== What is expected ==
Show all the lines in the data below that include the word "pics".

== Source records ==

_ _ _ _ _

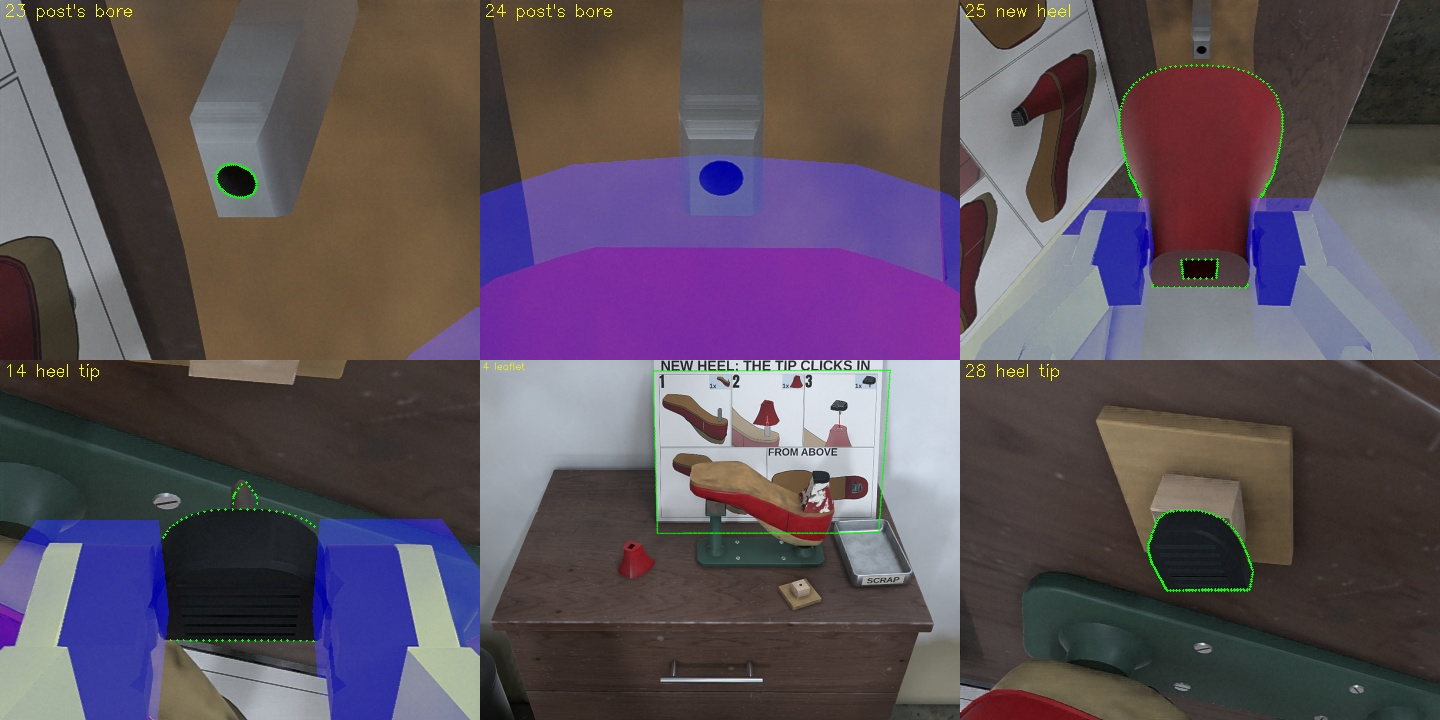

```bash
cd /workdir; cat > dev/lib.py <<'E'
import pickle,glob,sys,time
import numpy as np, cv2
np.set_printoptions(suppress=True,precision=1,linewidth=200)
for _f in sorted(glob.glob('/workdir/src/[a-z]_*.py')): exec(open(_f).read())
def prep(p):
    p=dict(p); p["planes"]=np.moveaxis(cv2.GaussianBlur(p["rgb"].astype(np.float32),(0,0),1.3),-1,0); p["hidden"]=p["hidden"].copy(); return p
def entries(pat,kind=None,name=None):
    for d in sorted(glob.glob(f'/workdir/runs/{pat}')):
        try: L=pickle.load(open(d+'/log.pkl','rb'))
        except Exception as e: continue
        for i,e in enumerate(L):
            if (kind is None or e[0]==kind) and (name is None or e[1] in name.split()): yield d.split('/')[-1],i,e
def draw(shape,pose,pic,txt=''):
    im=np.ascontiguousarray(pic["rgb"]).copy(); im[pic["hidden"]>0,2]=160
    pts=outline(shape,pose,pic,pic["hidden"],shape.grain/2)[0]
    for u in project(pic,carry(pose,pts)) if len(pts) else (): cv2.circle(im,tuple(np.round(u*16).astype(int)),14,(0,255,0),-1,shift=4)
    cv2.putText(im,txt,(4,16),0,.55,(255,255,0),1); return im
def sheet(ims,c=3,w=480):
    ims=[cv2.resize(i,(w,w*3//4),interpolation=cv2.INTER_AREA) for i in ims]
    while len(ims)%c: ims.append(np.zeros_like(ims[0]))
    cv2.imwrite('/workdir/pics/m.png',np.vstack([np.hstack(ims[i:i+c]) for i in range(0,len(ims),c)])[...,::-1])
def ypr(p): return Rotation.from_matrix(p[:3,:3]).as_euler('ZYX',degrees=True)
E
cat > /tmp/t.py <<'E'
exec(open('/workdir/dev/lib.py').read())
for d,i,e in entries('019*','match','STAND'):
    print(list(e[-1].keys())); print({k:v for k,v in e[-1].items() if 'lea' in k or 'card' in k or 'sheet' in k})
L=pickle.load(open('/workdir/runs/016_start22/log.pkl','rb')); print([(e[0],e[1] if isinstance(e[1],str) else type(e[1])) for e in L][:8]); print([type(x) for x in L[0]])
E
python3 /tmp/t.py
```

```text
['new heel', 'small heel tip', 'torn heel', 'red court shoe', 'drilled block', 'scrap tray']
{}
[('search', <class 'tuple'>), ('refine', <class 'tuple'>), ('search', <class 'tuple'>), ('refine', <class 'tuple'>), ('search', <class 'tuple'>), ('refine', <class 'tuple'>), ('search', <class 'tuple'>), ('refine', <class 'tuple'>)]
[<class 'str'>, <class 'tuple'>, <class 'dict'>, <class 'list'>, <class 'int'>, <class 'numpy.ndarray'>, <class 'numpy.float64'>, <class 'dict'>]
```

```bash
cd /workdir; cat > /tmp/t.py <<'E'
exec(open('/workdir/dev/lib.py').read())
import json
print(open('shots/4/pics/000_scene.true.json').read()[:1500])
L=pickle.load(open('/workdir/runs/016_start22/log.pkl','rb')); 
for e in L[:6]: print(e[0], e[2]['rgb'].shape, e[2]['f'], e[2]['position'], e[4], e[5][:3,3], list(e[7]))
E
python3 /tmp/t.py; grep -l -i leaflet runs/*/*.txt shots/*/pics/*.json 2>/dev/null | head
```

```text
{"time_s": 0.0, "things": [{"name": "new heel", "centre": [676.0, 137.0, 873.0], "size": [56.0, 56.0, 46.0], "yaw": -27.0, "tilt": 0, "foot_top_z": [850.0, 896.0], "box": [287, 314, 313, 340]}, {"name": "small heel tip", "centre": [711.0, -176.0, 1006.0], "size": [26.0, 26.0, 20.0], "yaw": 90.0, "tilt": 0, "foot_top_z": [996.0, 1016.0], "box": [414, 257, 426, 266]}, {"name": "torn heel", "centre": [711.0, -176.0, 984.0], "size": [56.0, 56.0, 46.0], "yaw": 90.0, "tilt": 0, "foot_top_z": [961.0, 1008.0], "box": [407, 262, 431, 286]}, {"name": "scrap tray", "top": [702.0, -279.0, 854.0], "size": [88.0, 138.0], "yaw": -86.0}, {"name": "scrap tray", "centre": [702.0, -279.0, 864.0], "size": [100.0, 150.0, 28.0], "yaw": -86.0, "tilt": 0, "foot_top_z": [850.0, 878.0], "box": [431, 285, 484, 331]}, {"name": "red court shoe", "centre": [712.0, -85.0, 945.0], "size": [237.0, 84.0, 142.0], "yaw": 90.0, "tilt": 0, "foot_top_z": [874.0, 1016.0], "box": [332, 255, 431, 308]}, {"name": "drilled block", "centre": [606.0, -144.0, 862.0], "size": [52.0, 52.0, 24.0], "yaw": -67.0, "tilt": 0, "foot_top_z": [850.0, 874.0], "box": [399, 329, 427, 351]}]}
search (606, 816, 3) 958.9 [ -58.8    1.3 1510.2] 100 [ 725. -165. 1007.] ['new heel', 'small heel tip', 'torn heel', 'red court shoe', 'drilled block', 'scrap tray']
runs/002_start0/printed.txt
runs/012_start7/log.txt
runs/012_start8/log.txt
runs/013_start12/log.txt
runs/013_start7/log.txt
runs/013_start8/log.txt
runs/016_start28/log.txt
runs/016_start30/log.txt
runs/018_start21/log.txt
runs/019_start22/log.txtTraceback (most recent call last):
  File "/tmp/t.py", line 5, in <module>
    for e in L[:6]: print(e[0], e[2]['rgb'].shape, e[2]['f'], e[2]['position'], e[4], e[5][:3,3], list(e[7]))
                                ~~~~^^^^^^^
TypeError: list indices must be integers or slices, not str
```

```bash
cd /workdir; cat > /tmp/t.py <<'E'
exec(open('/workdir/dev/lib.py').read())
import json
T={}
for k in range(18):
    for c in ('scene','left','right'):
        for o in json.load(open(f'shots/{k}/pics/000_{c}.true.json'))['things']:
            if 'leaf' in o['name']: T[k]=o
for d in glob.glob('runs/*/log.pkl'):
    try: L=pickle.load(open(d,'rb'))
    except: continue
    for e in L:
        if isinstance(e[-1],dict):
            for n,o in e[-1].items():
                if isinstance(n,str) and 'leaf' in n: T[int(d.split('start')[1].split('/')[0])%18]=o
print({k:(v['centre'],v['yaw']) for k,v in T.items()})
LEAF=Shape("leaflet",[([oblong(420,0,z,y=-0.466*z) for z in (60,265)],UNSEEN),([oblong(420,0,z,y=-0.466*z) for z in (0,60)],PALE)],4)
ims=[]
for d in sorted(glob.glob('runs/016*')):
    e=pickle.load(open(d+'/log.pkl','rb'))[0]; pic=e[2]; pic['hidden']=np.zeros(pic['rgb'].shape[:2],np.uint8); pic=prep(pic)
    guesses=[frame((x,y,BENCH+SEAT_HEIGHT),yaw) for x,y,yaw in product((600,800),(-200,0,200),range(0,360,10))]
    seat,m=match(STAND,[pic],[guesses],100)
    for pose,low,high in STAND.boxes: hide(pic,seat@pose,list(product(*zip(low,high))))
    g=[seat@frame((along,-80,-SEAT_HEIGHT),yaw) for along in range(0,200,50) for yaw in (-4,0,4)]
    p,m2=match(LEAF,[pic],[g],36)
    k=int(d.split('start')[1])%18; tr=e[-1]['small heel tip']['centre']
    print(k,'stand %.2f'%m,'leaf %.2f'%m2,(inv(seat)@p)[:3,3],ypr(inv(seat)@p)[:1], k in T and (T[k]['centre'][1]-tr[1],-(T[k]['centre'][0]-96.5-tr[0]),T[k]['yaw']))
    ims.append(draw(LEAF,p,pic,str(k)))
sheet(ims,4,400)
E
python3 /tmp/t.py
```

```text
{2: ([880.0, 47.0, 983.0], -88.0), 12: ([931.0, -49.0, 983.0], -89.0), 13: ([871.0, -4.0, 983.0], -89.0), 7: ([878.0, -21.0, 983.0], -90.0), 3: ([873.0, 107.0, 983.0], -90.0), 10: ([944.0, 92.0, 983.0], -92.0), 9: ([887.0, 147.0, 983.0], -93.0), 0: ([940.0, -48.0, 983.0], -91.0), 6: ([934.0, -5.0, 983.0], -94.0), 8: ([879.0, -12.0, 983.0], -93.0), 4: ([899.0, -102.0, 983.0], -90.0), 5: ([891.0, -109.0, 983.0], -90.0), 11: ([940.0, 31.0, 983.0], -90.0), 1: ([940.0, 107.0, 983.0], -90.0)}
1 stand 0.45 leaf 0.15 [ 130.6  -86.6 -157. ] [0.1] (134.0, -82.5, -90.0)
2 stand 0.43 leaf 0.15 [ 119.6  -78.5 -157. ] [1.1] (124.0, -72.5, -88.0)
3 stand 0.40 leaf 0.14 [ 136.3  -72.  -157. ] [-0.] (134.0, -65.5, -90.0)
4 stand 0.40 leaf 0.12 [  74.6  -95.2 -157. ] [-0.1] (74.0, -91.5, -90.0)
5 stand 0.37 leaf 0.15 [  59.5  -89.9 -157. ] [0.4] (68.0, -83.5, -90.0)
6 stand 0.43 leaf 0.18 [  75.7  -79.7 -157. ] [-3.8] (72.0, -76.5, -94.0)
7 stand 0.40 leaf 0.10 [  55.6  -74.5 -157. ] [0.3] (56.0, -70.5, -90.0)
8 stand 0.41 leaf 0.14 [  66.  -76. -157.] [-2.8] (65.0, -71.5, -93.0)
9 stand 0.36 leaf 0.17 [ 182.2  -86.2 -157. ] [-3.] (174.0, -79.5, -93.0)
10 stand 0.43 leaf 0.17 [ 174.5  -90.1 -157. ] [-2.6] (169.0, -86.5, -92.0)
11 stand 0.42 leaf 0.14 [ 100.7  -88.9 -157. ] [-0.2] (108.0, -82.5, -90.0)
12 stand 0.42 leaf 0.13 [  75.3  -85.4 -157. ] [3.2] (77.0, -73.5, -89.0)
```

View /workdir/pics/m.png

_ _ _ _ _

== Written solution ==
    cv2.imwrite('/workdir/pics/m.png',np.vstack([np.hstack(ims[i:i+c]) for i in range(0,len(ims),c)])[...,::-1])
print(open('shots/4/pics/000_scene.true.json').read()[:1500])
python3 /tmp/t.py; grep -l -i leaflet runs/*/*.txt shots/*/pics/*.json 2>/dev/null | head
        for o in json.load(open(f'shots/{k}/pics/000_{c}.true.json'))['things']:
View /workdir/pics/m.png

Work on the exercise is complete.